Damping-off of young seedlings must be controlled culturally and cannot be controlled with chemical sprays. Colletotrichum can infest seed surfaces and infect the seed coat or embryo. Blemish-free seeds should be selected, dipped in a freshly prepared 10 percent solution of a household bleach (e.g., Clorox) with a few grains of detergent, and agitated for 1 to 2 minutes before planting. Seeds should be planted and maintained in a fiberglass house in an area without older plants. Since Colletotrichum may persist internally in infected seeds, each crop should be carefully checked for signs of seedling leaf spots or collar rots. Any infected seedlings and those around them should be removed immediately and discarded.

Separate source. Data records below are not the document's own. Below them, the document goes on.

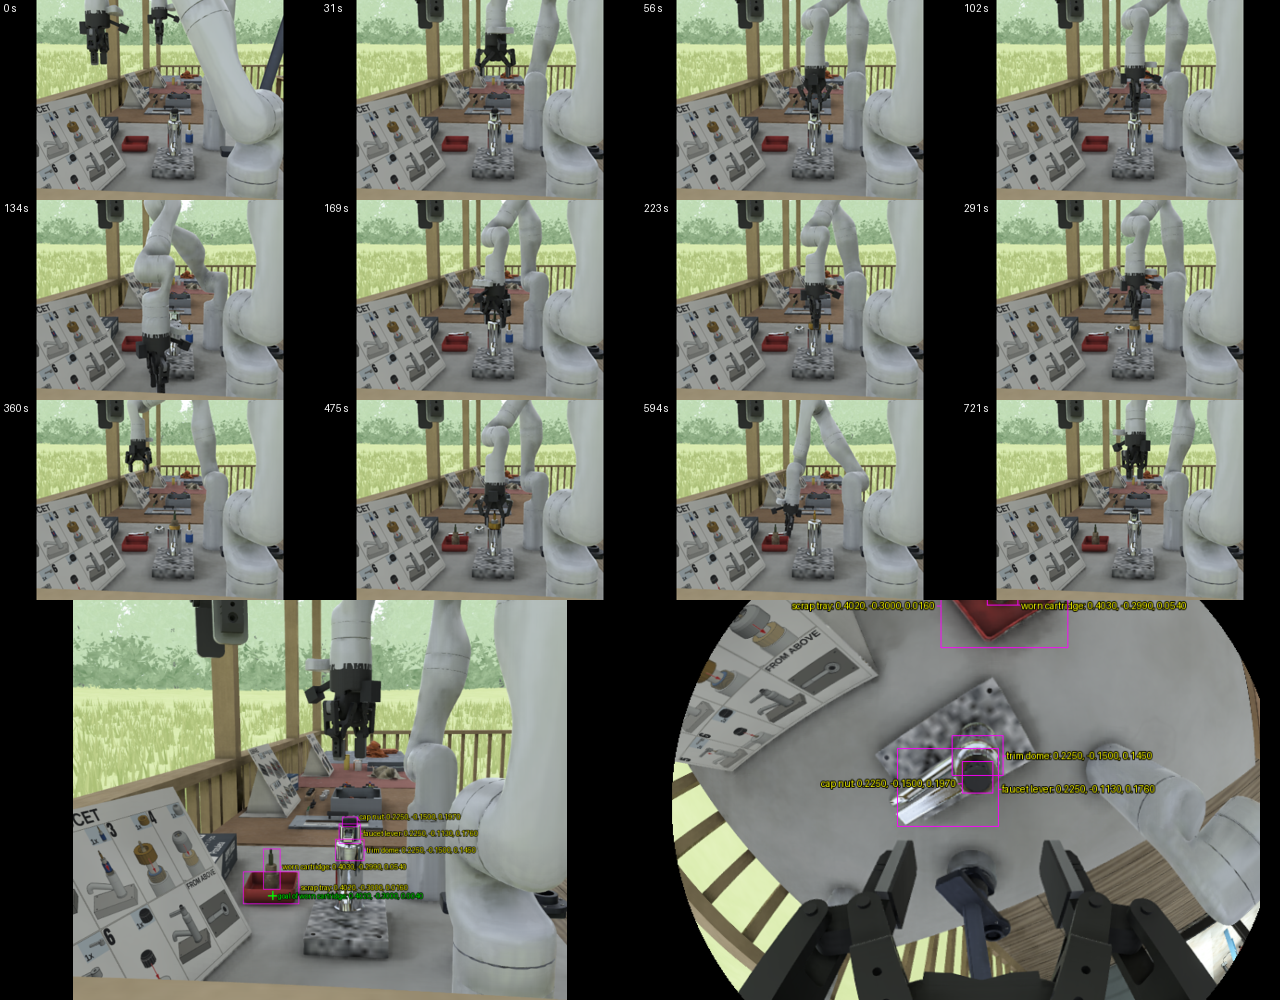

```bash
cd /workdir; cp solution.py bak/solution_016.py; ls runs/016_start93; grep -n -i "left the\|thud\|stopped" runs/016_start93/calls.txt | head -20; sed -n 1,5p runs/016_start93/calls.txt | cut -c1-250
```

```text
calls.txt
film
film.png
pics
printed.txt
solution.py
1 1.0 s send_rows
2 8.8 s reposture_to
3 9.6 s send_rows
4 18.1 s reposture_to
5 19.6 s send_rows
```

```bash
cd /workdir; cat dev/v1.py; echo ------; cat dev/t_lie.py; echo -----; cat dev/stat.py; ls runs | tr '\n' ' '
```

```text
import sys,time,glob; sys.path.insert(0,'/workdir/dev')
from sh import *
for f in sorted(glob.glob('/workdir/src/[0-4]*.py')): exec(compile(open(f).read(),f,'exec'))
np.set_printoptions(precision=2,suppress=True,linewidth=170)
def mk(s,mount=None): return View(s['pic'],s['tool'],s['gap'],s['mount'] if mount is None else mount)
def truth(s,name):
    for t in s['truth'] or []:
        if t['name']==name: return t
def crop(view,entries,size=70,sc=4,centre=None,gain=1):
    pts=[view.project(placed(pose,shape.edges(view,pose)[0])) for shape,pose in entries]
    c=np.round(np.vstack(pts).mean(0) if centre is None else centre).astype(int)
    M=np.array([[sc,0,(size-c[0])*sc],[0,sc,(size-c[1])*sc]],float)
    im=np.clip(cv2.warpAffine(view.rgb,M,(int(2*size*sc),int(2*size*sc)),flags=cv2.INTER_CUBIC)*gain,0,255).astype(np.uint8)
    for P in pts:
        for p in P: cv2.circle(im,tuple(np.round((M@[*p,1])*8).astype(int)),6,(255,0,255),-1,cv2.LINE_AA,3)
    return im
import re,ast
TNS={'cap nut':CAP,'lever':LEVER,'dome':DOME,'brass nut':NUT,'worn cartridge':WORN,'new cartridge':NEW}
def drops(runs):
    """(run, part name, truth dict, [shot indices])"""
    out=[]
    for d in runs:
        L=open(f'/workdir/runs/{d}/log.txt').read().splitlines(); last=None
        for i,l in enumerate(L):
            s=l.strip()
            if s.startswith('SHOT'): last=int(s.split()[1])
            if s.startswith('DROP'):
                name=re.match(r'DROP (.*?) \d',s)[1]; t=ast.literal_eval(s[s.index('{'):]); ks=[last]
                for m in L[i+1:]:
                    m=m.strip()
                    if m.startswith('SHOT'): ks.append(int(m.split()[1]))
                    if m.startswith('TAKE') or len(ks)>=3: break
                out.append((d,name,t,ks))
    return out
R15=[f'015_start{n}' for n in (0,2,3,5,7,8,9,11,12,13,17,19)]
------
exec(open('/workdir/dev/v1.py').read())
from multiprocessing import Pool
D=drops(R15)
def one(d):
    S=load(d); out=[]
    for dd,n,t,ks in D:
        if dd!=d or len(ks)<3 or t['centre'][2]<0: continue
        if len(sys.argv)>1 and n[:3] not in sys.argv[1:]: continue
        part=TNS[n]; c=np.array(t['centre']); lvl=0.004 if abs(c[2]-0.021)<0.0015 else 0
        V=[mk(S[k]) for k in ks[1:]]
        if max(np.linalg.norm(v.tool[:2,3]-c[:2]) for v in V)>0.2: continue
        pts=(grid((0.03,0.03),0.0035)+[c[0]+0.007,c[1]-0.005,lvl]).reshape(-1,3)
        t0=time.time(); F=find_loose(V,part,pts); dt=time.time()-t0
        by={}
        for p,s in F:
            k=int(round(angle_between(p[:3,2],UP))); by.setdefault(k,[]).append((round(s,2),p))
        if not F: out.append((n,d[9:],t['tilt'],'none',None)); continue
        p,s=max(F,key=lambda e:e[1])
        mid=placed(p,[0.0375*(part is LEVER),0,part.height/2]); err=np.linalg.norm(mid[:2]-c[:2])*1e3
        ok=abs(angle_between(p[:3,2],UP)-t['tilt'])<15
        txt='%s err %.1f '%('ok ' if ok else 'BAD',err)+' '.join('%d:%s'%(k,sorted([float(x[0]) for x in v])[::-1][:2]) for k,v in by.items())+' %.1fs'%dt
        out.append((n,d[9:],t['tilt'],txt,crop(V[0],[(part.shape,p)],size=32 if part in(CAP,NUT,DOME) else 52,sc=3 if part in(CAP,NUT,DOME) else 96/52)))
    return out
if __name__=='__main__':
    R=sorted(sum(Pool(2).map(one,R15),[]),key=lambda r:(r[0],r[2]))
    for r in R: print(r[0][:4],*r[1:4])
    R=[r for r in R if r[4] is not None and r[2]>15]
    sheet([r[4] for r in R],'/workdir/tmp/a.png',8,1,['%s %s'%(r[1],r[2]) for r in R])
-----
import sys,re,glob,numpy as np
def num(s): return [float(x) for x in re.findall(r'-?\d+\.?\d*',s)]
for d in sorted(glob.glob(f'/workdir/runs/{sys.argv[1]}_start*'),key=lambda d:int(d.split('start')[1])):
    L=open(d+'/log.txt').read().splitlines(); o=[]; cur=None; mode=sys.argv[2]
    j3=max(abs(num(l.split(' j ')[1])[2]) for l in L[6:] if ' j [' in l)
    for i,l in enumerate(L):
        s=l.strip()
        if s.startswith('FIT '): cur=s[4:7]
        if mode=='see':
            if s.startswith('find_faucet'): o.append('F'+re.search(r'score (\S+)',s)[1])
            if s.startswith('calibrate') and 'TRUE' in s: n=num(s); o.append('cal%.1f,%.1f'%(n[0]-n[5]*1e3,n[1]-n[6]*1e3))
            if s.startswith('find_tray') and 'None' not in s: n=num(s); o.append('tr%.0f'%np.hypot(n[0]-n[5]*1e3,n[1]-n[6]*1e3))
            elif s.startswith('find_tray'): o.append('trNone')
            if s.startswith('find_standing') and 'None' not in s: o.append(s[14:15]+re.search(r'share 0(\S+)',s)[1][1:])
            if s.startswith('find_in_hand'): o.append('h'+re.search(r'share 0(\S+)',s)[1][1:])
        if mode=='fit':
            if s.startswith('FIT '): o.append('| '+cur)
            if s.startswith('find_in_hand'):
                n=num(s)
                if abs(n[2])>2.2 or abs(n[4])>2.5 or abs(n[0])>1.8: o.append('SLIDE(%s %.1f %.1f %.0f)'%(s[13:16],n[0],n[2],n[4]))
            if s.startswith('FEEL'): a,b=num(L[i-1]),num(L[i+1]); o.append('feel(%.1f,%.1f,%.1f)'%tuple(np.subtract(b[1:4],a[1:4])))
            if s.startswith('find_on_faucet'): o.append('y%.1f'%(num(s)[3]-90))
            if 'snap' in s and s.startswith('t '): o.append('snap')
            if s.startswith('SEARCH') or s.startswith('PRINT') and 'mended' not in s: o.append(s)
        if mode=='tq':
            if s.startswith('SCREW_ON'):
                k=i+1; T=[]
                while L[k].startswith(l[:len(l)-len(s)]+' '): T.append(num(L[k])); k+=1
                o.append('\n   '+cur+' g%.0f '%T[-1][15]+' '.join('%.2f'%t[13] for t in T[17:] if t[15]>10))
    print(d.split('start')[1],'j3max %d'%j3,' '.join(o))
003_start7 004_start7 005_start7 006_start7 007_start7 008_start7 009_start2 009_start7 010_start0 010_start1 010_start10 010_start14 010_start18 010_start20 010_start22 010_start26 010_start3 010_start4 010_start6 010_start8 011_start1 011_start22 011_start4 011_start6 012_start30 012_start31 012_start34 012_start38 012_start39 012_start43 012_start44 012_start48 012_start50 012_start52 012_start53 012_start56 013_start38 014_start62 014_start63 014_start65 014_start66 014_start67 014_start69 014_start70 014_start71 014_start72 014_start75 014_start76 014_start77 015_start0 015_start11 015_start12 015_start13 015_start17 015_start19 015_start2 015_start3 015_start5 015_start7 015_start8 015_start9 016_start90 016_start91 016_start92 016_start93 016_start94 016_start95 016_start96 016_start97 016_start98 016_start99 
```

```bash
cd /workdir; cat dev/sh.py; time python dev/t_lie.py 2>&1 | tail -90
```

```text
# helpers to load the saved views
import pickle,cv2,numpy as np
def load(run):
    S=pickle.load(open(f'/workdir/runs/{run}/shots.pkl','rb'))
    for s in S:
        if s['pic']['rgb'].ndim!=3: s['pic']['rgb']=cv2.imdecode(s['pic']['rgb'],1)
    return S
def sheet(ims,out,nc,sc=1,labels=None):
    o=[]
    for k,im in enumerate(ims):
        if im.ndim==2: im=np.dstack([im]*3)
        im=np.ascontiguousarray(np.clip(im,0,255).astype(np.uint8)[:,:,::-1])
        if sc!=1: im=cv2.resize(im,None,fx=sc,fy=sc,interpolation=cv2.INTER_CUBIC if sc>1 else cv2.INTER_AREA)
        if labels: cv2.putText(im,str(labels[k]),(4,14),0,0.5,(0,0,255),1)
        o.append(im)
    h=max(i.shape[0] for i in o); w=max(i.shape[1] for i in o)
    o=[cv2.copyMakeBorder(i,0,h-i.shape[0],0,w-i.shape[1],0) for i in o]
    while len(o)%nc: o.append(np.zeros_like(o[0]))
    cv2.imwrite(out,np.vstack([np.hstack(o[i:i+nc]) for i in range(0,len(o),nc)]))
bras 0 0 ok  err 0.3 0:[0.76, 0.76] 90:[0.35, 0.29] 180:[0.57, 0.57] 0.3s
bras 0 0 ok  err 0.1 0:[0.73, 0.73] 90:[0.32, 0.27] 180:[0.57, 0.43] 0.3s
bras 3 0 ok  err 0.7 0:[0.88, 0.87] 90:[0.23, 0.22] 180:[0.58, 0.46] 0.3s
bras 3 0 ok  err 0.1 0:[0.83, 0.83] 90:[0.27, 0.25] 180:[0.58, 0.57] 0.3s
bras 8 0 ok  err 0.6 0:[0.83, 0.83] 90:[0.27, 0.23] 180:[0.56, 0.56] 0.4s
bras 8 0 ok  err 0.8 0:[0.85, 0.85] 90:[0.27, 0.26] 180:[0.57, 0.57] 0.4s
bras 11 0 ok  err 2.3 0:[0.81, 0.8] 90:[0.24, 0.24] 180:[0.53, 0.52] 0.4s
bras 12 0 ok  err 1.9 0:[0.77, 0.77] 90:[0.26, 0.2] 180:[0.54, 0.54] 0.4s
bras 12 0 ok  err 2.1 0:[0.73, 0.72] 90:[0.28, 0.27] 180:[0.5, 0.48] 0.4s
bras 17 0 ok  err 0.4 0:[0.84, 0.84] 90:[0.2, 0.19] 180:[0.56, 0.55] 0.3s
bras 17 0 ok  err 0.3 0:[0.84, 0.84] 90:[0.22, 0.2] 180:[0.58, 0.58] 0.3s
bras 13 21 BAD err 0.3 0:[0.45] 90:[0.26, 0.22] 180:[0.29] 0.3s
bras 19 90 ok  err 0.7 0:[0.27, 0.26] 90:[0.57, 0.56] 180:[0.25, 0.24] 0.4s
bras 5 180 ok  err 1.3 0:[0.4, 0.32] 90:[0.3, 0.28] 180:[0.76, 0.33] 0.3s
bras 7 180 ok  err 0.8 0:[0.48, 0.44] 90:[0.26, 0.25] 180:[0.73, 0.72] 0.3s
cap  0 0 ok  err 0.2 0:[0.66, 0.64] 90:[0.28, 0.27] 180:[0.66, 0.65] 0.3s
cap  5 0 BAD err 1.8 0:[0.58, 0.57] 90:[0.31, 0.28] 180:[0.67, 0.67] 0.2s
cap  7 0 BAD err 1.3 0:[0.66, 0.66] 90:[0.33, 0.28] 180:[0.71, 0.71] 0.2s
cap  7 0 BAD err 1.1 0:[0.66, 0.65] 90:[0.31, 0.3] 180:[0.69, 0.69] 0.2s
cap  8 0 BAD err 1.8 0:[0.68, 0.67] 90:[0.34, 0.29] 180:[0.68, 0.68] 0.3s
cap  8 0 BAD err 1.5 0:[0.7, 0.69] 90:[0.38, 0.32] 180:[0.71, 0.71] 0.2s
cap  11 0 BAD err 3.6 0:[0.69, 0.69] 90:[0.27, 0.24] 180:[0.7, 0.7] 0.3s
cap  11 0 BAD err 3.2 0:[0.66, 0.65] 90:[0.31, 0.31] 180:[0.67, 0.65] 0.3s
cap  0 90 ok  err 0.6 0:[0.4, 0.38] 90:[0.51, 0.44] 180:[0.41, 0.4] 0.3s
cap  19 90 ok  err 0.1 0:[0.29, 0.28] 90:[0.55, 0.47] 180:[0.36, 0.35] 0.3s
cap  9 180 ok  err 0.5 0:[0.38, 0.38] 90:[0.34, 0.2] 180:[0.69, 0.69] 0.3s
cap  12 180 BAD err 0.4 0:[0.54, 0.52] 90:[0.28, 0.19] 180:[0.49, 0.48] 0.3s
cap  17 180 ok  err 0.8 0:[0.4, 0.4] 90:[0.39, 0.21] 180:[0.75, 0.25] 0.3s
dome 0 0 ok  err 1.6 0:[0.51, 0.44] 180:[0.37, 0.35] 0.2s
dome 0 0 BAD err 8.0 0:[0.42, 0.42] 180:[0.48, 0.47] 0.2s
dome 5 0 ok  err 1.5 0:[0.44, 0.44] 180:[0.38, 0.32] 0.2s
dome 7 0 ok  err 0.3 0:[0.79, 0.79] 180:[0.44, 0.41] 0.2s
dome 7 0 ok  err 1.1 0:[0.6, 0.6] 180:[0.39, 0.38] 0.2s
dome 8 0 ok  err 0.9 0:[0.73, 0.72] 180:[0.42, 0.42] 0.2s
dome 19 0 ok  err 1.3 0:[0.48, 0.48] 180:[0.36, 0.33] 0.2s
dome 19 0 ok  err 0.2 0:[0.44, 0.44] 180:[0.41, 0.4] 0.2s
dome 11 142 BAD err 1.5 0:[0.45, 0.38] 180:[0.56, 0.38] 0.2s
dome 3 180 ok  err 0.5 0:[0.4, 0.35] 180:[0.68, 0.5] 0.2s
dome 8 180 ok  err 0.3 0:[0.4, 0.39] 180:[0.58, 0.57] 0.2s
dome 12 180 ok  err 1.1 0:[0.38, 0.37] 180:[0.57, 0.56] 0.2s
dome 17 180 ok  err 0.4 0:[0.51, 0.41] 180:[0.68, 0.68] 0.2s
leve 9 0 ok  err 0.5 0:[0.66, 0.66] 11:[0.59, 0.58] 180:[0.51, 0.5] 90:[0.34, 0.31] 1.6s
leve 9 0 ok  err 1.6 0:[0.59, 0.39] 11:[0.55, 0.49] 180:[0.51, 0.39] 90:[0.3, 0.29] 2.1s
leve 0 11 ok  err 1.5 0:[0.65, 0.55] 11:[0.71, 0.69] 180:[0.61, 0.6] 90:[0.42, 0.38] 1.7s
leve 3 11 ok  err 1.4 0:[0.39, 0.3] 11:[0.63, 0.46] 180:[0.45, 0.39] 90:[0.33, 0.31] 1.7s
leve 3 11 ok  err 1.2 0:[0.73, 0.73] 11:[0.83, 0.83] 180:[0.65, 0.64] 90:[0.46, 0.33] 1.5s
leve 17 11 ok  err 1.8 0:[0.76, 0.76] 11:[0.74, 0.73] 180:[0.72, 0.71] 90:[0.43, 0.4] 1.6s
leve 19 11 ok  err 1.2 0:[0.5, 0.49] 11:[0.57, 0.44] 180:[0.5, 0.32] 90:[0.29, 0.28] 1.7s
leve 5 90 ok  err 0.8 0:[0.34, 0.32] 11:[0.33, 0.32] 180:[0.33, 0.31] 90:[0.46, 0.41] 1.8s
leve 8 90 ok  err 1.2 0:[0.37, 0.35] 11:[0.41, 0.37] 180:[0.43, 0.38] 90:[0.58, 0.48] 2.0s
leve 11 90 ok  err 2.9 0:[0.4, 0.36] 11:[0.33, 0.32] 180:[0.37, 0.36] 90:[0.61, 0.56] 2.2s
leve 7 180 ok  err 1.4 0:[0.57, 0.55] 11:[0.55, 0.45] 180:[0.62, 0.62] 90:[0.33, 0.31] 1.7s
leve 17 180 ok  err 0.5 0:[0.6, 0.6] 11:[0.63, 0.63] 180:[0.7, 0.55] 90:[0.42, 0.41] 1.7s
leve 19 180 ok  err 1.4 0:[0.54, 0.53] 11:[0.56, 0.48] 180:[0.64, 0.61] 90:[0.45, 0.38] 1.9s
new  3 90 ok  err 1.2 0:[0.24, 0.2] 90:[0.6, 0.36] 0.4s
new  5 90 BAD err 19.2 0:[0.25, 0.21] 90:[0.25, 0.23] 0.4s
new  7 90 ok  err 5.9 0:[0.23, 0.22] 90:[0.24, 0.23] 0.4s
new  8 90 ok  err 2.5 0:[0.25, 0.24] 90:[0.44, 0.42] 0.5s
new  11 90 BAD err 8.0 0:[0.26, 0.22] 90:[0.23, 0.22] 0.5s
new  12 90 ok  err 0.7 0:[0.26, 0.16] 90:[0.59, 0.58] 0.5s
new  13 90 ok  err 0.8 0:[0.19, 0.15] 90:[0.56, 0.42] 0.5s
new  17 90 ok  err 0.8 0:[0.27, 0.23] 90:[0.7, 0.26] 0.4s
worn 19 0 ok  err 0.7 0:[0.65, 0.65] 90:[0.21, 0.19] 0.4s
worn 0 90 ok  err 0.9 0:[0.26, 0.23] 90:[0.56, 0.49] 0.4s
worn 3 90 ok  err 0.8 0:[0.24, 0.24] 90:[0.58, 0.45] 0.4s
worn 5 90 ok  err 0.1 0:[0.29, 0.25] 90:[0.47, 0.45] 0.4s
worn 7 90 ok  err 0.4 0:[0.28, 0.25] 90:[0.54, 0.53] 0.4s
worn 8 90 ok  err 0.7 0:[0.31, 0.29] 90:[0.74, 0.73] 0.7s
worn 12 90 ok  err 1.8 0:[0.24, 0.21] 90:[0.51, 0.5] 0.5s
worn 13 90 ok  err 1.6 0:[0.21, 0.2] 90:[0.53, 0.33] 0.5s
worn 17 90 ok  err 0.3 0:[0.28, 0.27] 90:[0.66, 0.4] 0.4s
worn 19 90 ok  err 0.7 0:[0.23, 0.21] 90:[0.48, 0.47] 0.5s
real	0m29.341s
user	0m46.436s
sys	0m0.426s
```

Given the difficulty of controlling the disease in contaminated seedling trays or pots, identification of clean seed sources is important. Growers who maintain stock plantings of mature Schefflera should: (1) apply fungicides to floral racemes to control infection of the seed; (2) harvest fruits/seeds only from the plant and not from the ground; (3) select blemish-free fruits; and (4) wash seeds, remove pulp, dip seeds in Clorox( 3 as previously described, air-dry, and then store. By using clean seeds, the disease can be eliminated.
The fungus survives in dead seedlings and other plant parts. Potting media or soil from diseased plants should not be saved or reused. Nursery employees should not handle diseased plants and then touch clean plants because spores are easily spread via hands and tools. If pots, trays, tags, or other products are reused, they should be washed and surface disinfested in freshly prepared 10 to 20 percent Clorox. Diseased plants and contaminated media should be removed from the nursery site or regularly buried (deep). Trash piles containing diseased plants will generate high inoculum levels of fungal or bacterial pathogens and also increase insect and slug infestations.
Education of all employees is important to the production of high-quality plants. Employees should be taught: (1) the causes and symptoms of diseases; (2) how diseases are spread; and (3) how diseases can be prevented and controlled."